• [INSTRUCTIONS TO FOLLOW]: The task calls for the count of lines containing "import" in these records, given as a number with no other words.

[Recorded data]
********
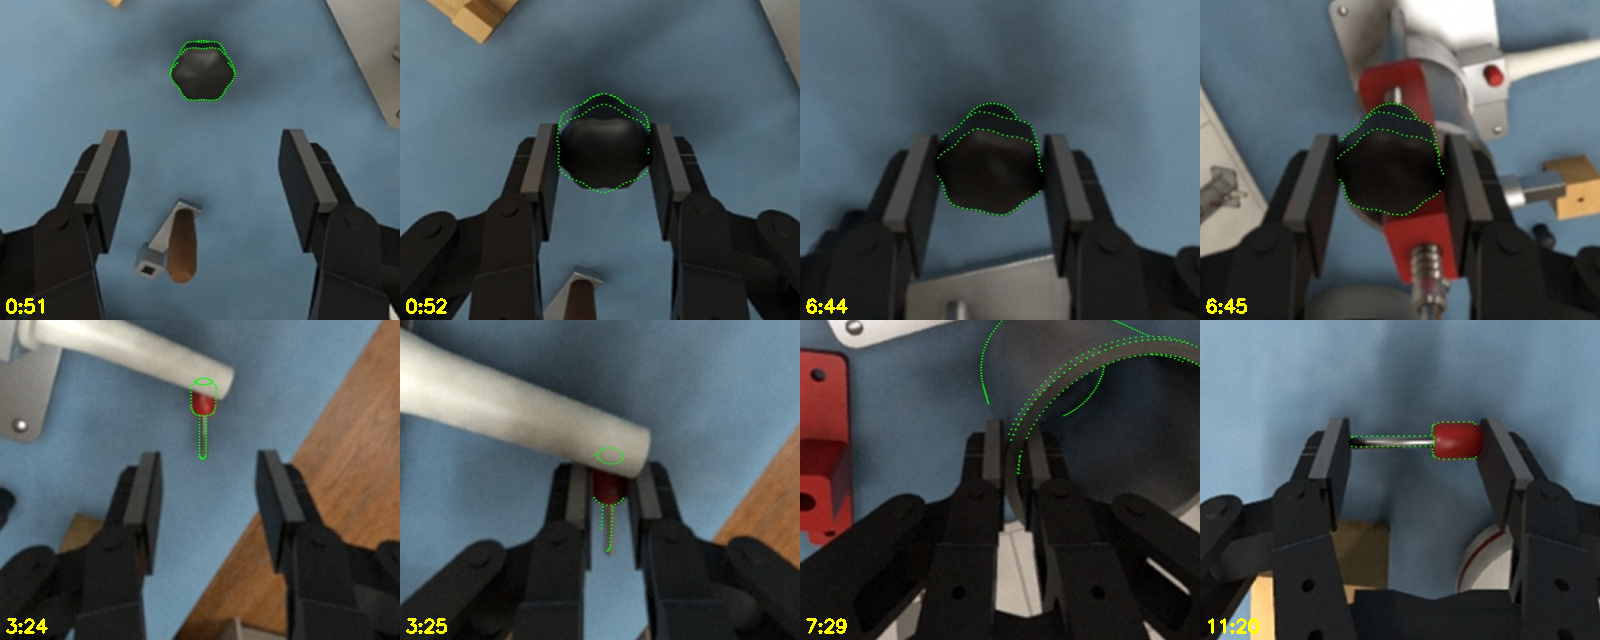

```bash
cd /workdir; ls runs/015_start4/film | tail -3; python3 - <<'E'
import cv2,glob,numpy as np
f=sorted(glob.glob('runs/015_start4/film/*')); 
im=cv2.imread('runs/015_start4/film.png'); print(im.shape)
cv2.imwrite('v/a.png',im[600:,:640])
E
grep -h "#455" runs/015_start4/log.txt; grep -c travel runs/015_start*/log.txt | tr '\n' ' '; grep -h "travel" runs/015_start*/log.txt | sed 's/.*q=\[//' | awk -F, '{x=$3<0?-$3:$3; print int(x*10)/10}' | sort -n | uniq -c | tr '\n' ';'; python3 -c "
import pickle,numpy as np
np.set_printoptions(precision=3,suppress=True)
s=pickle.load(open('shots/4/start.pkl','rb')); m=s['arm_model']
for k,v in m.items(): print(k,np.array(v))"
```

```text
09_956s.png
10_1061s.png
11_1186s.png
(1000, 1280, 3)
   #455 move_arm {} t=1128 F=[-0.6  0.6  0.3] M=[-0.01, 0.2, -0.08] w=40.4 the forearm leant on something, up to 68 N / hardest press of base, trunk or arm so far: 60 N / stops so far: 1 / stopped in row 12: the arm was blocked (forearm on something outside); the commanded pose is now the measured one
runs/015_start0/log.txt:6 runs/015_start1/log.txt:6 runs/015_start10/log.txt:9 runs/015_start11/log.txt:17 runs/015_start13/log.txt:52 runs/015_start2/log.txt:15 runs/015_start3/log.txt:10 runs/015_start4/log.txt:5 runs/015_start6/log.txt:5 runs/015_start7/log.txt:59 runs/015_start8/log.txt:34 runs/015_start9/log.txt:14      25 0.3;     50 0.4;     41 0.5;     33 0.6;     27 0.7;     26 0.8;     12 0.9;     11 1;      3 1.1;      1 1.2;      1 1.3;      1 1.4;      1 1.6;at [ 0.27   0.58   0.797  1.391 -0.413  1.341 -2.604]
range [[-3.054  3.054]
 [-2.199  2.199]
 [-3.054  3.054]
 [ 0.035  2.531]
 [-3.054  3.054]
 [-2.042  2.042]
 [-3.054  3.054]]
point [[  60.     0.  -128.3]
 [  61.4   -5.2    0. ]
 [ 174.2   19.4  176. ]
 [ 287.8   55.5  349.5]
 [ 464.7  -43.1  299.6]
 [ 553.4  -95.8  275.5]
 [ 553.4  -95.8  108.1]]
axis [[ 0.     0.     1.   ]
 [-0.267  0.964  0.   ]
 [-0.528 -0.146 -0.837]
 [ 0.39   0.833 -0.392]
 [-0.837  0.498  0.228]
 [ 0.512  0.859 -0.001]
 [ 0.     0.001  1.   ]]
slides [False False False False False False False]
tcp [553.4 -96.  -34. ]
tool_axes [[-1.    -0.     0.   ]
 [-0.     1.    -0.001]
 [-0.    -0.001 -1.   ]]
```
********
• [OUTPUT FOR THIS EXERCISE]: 2